My parents both were closed minded and very rarely opened their minds. So I started to become like them. Around 12 years old I started to get depressed and confused.
A long story short I stumbled upon a YouTube channel that taught me psychic abilities. After a while I decided to stop using them, but I realized that I should have never stopped because a couple months ago I paid to see a psychic and she told me that my life purpose is to seek certain people out. Which is the reason why I feel blissful when looking back at memories.
So I decided to mediate, connect to my higher self and ask why I am on this planet? While my mind was clear random memories popped into my head. Their were of people and blissful memories. On a second thought, I had been told it's pointless to meet people for no reason. This is also a very good reason to believe it is not why I am here. I would befriend anyone but feel like its Important to talk to people who I feel drawn too. I currently have no friends but people call me charismatic, conversation or encounters is what I limit it too.

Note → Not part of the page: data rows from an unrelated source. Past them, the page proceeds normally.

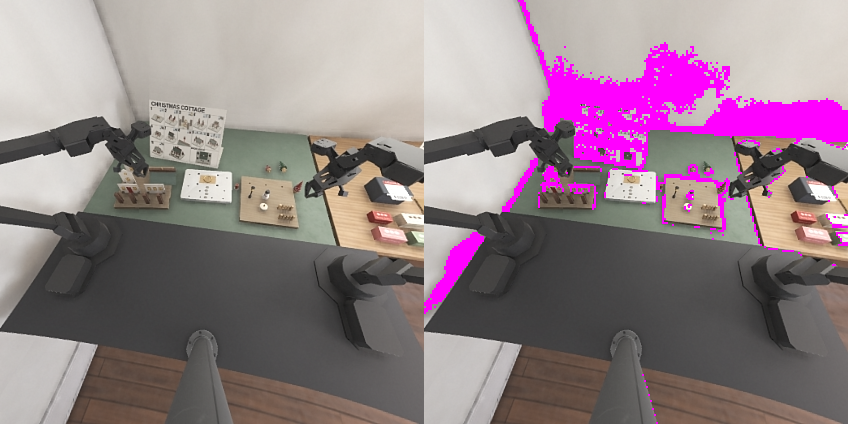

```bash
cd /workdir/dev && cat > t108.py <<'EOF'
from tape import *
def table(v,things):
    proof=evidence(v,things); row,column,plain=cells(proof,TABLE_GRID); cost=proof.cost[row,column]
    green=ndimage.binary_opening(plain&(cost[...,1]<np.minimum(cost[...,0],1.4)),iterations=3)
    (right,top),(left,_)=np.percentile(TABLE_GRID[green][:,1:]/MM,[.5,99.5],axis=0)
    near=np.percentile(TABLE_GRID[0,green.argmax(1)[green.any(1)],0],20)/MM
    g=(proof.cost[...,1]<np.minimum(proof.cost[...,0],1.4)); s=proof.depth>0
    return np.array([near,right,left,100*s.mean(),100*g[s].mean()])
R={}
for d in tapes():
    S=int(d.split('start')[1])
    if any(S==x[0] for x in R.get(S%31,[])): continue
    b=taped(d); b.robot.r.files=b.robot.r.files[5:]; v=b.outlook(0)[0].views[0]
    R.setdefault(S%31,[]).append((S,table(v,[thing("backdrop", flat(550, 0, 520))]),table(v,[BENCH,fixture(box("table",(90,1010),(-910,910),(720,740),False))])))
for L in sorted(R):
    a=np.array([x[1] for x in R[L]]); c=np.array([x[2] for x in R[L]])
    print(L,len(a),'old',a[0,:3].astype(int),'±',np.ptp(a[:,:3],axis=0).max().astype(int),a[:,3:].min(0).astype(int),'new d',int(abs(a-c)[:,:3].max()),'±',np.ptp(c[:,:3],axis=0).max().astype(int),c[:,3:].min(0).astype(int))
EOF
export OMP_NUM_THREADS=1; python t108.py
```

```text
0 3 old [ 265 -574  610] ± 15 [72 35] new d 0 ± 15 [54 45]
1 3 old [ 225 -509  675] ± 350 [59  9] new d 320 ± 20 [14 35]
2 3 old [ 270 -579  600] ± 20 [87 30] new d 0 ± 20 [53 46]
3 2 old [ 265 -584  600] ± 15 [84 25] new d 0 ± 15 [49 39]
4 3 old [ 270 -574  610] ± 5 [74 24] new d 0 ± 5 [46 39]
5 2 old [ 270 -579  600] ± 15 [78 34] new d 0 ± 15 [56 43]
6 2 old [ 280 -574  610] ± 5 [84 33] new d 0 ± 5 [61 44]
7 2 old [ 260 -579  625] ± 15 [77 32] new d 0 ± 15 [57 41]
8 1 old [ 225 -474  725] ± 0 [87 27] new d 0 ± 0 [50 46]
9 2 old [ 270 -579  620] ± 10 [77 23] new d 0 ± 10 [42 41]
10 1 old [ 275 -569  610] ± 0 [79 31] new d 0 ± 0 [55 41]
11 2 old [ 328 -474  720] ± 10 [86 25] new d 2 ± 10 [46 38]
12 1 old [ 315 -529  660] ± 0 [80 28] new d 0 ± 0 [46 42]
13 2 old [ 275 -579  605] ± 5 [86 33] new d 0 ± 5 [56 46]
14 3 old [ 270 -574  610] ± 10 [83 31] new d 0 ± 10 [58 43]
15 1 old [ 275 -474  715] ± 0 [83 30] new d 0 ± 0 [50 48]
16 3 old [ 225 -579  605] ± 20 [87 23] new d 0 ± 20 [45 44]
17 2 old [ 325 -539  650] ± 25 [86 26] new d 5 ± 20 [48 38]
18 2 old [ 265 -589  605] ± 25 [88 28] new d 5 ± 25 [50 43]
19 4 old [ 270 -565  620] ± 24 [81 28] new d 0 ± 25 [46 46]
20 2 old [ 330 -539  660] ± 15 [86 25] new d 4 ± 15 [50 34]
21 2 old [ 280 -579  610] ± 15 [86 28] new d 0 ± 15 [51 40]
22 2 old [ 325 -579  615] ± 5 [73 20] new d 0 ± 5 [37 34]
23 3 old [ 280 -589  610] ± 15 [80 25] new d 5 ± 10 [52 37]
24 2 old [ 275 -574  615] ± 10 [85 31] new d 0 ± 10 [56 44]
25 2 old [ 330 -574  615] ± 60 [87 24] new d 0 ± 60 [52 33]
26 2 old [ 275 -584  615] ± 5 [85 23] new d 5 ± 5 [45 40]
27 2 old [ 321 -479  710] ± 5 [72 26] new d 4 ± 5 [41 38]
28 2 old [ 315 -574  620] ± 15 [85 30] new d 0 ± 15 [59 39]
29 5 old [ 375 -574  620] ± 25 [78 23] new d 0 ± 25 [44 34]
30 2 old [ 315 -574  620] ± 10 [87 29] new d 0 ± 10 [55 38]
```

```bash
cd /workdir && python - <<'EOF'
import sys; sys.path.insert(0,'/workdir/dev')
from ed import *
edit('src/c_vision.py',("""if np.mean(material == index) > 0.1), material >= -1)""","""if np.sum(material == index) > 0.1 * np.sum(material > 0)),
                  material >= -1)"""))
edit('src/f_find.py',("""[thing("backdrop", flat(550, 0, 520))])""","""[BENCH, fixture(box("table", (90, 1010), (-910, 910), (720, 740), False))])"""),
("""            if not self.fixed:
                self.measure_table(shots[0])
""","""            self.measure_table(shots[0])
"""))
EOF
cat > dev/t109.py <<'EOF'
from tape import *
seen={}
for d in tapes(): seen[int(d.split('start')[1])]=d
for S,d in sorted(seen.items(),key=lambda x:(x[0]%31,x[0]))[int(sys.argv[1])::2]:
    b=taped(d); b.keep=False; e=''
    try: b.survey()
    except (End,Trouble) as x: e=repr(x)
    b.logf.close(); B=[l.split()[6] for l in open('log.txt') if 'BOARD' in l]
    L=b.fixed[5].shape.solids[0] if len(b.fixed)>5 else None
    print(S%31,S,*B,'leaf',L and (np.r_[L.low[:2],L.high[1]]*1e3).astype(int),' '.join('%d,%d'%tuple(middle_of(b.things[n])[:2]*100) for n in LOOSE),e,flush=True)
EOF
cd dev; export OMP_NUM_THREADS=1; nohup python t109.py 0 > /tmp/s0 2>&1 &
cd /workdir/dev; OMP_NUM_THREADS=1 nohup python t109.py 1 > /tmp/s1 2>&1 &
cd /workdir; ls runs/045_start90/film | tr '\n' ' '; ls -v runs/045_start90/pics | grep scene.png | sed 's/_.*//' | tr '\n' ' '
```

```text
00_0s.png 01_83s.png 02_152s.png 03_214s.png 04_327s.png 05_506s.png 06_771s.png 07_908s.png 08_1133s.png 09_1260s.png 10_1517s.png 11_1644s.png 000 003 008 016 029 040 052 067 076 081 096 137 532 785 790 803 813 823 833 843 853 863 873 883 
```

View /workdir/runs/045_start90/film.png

This sort of doesn't feel like this is my purpose, and I really want to figure it out. At random times memories don't seem to leave me alone (it's my choice to control my mind). After not talking or even thinking about memories that replayed over and over while mediating, It's impossible that my subconscious mind is programmed to think about these people. Hmmm maybe it's right to forgot and move on? In the past I rarely thought about a former teacher, but I think it's better to control my mind and forget about the past? Please tell me your guys opinion?